Na hora de embarcar, principalmente a negócios, algumas dicas de ouro podem ser muito úteis e até mandatórias para não fazer feio e aproveitar o tempo com satisfação e eficiência.

» Planeje-se: saiba de antemão os horários do voo, faça as reservas no hotel, organize seus traslados, saia da cidade com todas as reuniões agendadas e com os tópicos a serem discutidos estipulados. Isso fará com que você economize tempo, possa se preparar melhor para os encontros de negócios e ganhe intervalos para se envolver em atividades de lazer.

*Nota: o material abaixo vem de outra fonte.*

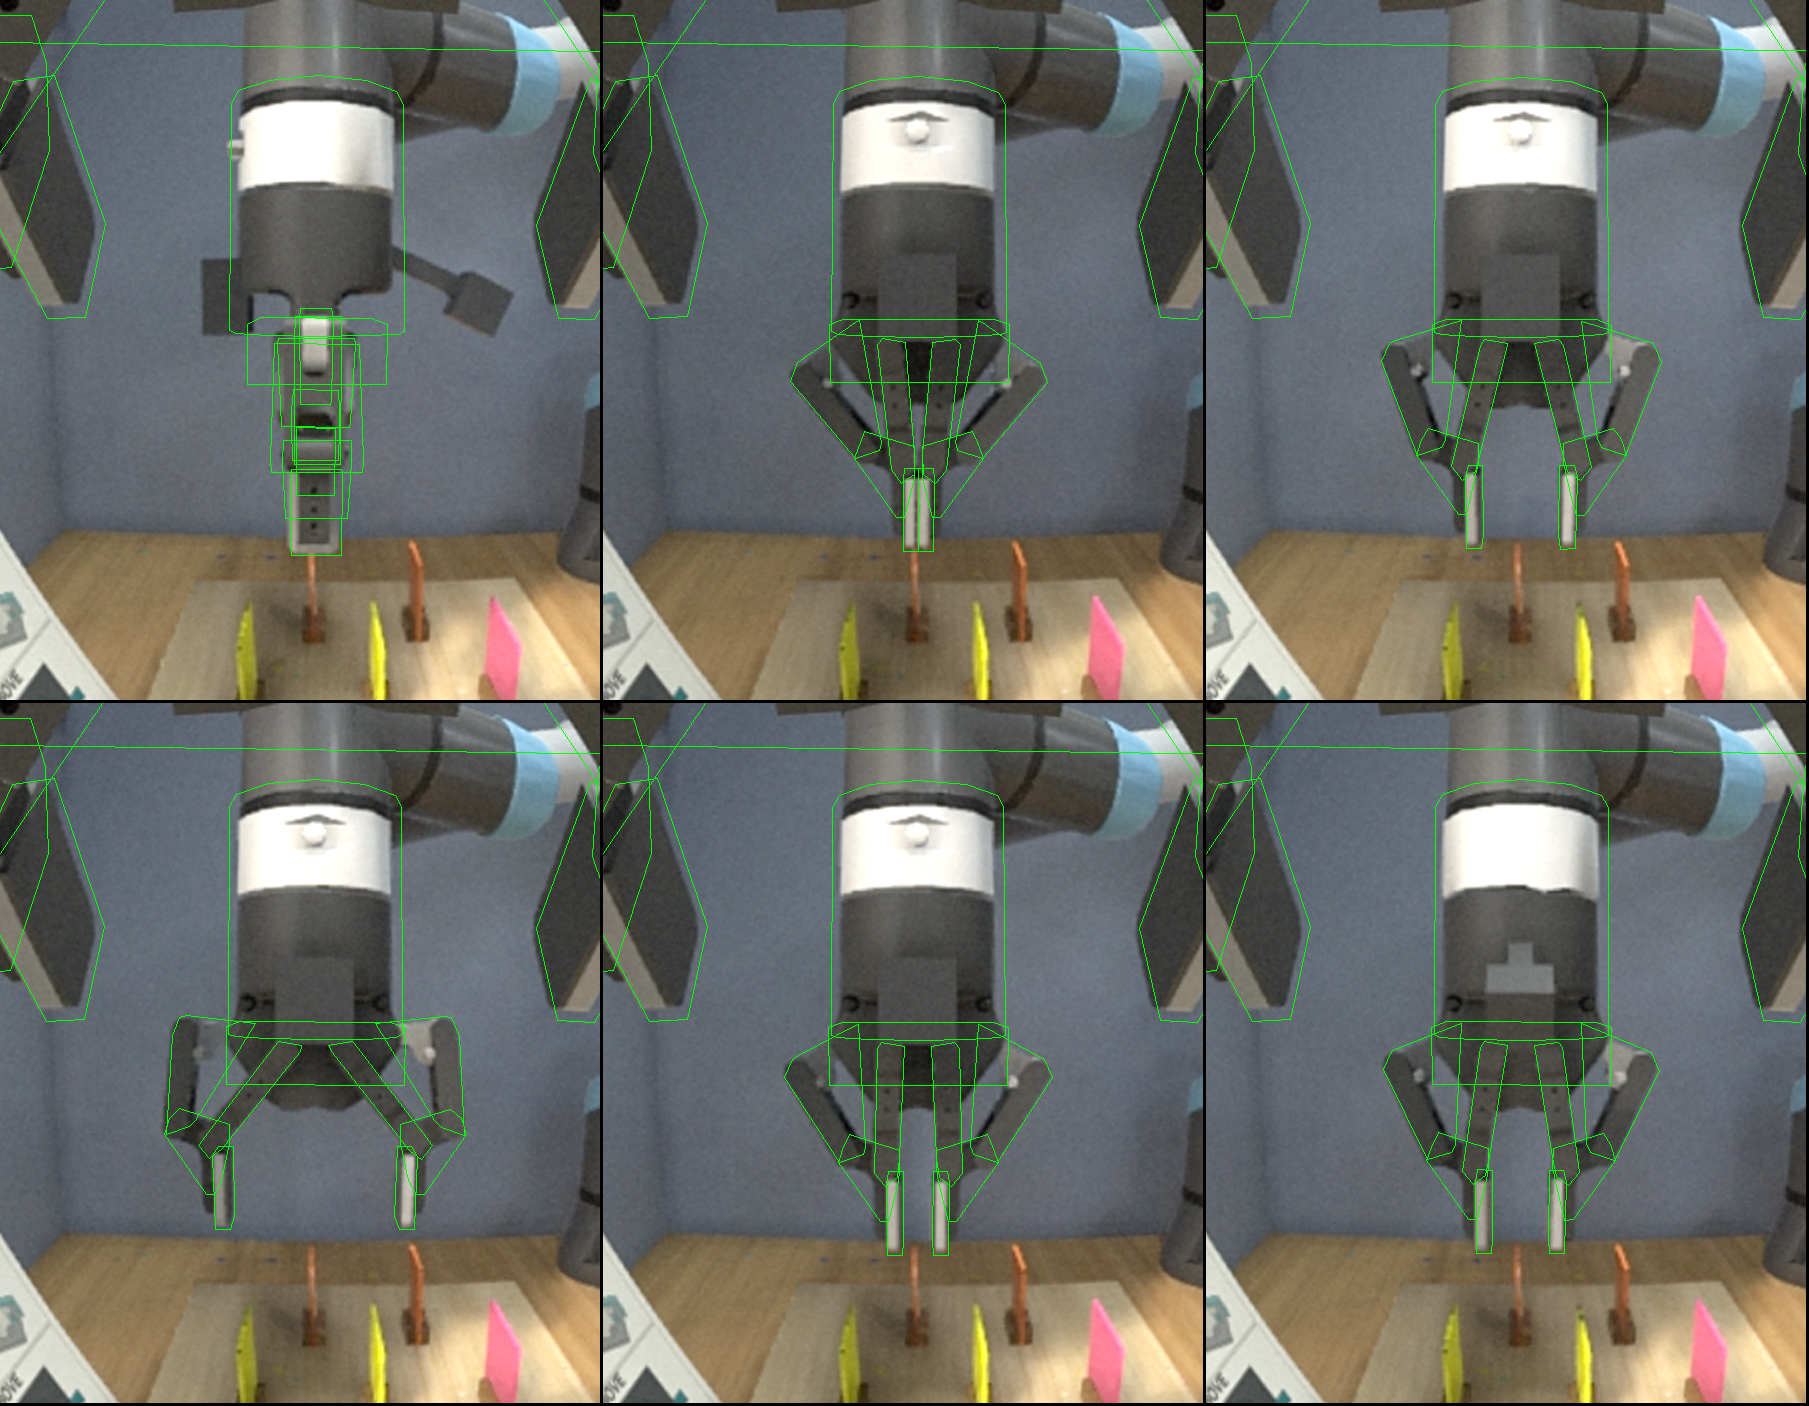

» Estude seu destino: dependendo de para onde se vai, a cultura pode ser muito ou pouco diferente da que você está acostumado. Na dúvida, não deixe de se aprofundar nos hábitos, valores, costumes, culinária e arte locais. Ao compreender a dinâmica particular do lugar, você mostra que está interessado na região que visita, não comete nenhuma gafe e ainda se informa sobre o que vale conhecer por ali.

» Aproveite cada instante: seja para conhecer organizações e desenvolver novas estratégias, seja para participar de uma simples reunião de negócios, quando um funcionário viaja em nome de uma organização, a empresa investe no profissional. Assim, é importante ficar atento a tudo relacionado ao propósito da viagem bem como ao ambiente que o cerca — daí podem surgir novas ideias, planos e projetos.

» Aprenda uma nova língua: no mundo dos negócios, relacionar-se bem é fator de suma importância. Como relações são desenvolvidas por meio de comunicação plena, é fundamental ter domínio de outros idiomas. Para viagens internacionais, o inglês é crucial. Em países de língua espanhola, dominar o espanhol também é importante. Além do viés corporativo, esses conhecimentos facilitam muito a vida como turista.